Mientras sus compañeros de generación eran seducidos por performances, instalaciones, arte conceptual, Caballero prefería el dibujo y la pintura figurativa, afinándolos con exasperación día tras día. Junto a Traba y guiado en la praxis por uno de sus maestros, Juan Antonio Roda, se convirtió en experto en historia del arte y estudió a fondo los frescos renacentistas, enfatizando en Velázquez y luego en el manierismo con Rosso y Bronzino…
Su obsesión por el arte religioso fue, sin duda, la que más influyó en su creación plástica. Cristos, mártires, vírgenes… Todo ese inagotable caudal de tallas y lienzos que a lo largo de siglos se erigió en simiente de la religión fue determinante en su arte. Otros maestros de la pintura universal que enriquecieron su obra pictórica: Vermeer y Rubens, y luego Francis Bacon, quien fue quizás el que más permeó su alma de artista único.
“Para mí, Bacon es un profeta… –escribió Caballero desde París a su amiga Beatriz González–. Mis conceptos sobre la pintura han cambiado totalmente. He renegado de todas mis meninas y estoy dedicado a copiar a Bacon de la manera más descarada”. Los dos creyeron en conocer y conducir el azar, no dejarlo inexplorado y hay, en los dos, paralelismos: angustia, rabia, dramatismo. Ámbitos ominosos que exudan agonía y éxtasis.
Pero los dos difieren en su esencia: Bacon construye una galería de personajes masacrados por su arte y sube a sus escenarios esperpentos y miembros desgarrados, Caballero pinta desnudos masculinos, solos o emparejados, y extrae de ellos el ánima convulsa de las pasiones humanas, de la cuales nada sabemos, solo que nacen fusionadas a nosotros. Anteriores a nosotros, deciden nuestros caminos.
“El mundo es profundo,/ y pensado aún más profundo es el día./ Profundo es su dolor,/ el gozo más profundo aún que el sufrimiento./ Dice el dolor: ¡pasa!/ Mas todo gozo quiere eternidad,/ ¡quiere profunda, profunda eternidad!”, Nietzsche.
Hombre de libros, el padre de Caballero viajó a Madrid en misión diplomática con sus hijos. Los llevaba a visitar museos y bibliotecas, y les pedía que memoricen y dibujen los cuadros de los grandes maestros y, en cuanto a lecturas, que hicieran resúmenes y comentarios de clásicos y modernos.
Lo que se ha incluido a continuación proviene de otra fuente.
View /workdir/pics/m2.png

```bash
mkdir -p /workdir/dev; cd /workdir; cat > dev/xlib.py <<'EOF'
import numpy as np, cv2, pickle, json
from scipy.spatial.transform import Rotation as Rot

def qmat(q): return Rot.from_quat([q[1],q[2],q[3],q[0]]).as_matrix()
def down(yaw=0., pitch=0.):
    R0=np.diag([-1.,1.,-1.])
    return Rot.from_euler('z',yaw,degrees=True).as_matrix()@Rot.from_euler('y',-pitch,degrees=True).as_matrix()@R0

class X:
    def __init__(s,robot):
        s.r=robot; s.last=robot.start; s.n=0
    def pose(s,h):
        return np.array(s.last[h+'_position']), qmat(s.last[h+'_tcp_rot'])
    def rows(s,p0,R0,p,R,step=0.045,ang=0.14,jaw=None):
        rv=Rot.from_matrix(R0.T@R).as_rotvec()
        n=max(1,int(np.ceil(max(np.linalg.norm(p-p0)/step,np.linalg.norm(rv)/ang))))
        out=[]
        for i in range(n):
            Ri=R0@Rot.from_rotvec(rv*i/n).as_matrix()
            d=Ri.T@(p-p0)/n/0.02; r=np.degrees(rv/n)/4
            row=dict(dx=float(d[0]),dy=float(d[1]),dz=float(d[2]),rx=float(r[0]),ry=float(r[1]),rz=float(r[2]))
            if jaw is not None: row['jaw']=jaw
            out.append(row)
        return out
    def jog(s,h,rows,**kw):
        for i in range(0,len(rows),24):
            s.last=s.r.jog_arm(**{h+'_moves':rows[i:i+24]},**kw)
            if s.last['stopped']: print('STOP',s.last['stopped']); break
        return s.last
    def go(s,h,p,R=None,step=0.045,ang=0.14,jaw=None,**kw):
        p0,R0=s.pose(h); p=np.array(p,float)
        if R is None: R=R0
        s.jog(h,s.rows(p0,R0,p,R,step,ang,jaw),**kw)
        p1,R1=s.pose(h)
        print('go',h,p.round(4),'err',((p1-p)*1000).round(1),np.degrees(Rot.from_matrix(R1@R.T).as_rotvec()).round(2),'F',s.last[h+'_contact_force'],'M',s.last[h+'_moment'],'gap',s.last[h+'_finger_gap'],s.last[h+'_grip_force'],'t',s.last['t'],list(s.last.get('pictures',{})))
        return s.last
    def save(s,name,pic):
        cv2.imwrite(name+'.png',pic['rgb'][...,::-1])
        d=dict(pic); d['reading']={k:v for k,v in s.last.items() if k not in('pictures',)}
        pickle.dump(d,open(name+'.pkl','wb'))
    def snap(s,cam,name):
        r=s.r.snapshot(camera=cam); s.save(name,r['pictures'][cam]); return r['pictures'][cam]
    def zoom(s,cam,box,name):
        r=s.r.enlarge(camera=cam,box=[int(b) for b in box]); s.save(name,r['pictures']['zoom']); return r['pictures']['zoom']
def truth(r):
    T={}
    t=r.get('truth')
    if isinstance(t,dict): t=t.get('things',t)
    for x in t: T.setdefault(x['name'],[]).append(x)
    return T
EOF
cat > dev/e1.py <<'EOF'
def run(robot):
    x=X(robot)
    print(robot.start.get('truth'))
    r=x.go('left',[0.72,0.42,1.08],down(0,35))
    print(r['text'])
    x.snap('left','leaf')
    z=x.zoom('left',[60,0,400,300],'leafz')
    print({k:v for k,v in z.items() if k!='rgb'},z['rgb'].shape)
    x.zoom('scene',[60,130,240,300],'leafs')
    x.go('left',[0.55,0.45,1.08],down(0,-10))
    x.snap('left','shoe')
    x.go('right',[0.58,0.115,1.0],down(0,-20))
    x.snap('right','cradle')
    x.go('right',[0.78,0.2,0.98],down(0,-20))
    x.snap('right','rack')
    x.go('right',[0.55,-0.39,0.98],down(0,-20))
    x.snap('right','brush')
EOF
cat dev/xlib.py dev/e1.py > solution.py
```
El artista fue un consumado lector; admiró a Sade, Miller, Bataille, Genet, Burroughs; a Robert Mapplethorpe, virtuoso de la fotografía en blanco y negro. Conocía poemas de la generación beat, pero el que más repetía era Aullido de Allen Ginsberg, insignia de una generación lacerada por un mundo que no está hecho para la poesía; de una poesía que no está hecha para el mundo, escrita, tal vez, porque nadie tiene razón para callar nada.
Angustia de vivir, angustia de crear. Luego de una segunda estancia en Madrid y París, donde seguía buscando la verdad de su arte, retornó a Bogotá. En su biografía escrita por su hermana Beatriz Caballero, se describe el taller que alquilaba como un espacio pequeño, cortinas de papel, por mesas una tabla sobre pedruscos, tarros de pintura, frascos de mayonesa con pinceles, herramientas, pegantes… y, anegándolo todo, dibujos, dibujos, dibujos…
Aunque el olvido es escudo contra el dolor y el morir, somos “nuestra memoria”. Imágenes desvaídas y dispersas por el aire impalpable del tiempo acaecen, sin que podamos atajarlas. Veo a Caballero delgado, ensimismado, distante, junto a figuras de la cultura colombiana –¿terminaban los 70 o empezaban los 80 del siglo XX?–. Andrés Caicedo, niño genio que traveseó con la vida y con la muerte; los hermanos Vallejo, José Manuel Arango, Jotamario Arbeláez… La mirada del gran artista tenía algo de felino herido: ¿huir o atacar?